Bir şeyi ummak ve arzulamak şu
üç şeyi gerekli kılar.
Birincisi: umduğunu sevmek, istemek
İkincisi: Onu kaçırmaktan
korkmak
Üçüncüsü: İmkan nisbetinde onu
elde etmeye gayret göstermek.
Bu üç husustan hiçbirinin
bulunmadığı bir ümitlenme, boş kuruntudan sayılır. Ümitlenme ayrıdır,
kuruntulanma ayrıdır. Her ümitli aynı zamanda korkar. Yolda giden kişi hedefe
zamanında ulaşamama korkusuyla hızlı yürür.
Tirmizîde Ebû Hureyre'nin
rivayetiyle geçen bir hadiste Allah Rasûlü (Sallallahu aleyhi ve sellem) şöyle buyurmaktadır:
"Korkan
yola girer. Yolagiren hedefe ulaşır. Dikkat! Allah'ın ödülü pahalıdır. Dikkat!
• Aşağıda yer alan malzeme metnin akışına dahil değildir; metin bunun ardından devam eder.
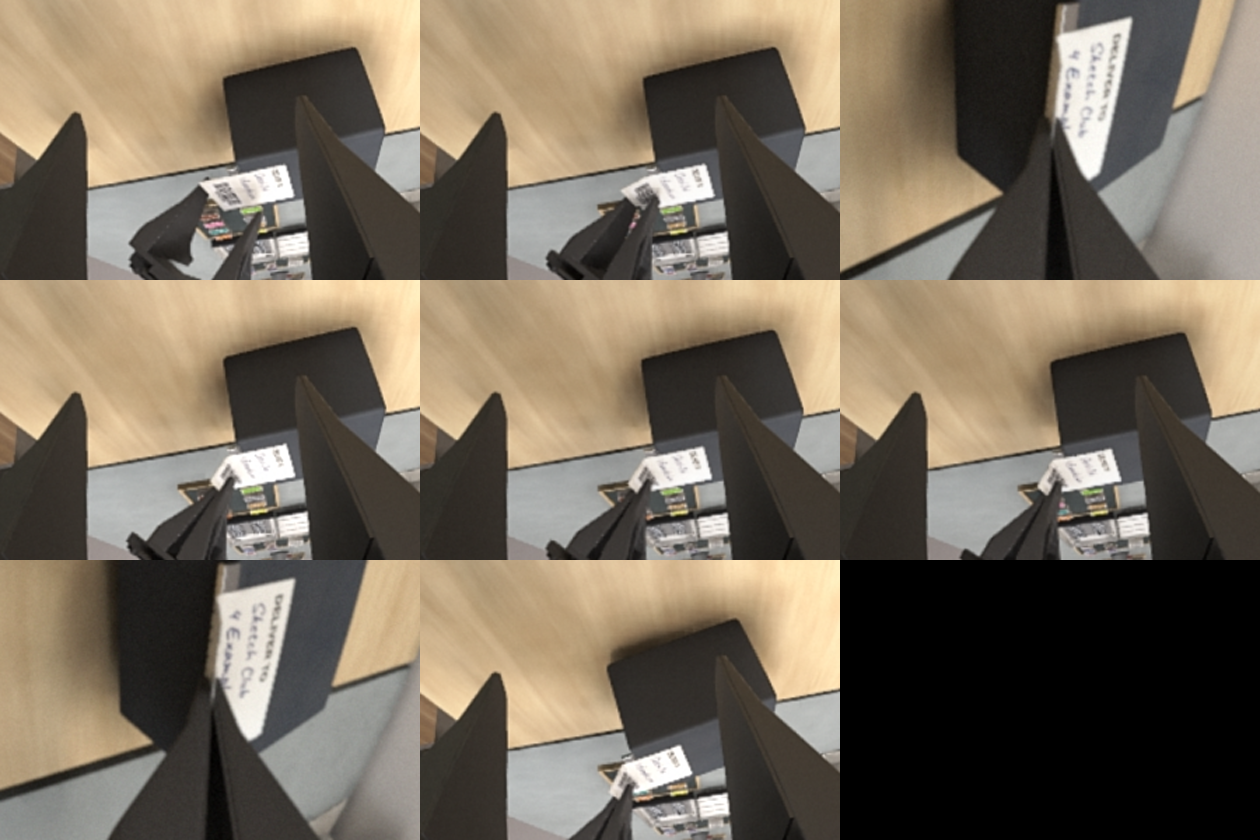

Allah'ın ödülü cennettir."
Yüce Allah ümidi salih amel
sahiplerinin vasfı olarak zikrettiği gibi korkuyu da onların vasfı olarak
zikretmiştir. Böylece, fayda veren ümit ve korkunun, amelle birlikte olduğu
bilinmiş olur.
Yüce Allah şöyle buyurur:
"Onlar ki Rablerinin korkusundan
titrerler. Ve onlar ki Rablerinin âyetlerine inanırlar. Ve onlar ki Rablerine
ortak koşmazlar. Verdiklerini, Rabblerinin huzuruna dönecekleri düşüncesiyle
kalpleri korkudan ürpererek verirler. İşte onlar, hayır işlerine koşarlar ve
onlar hayır için önde giderler." (Mü'minûn, 57-61).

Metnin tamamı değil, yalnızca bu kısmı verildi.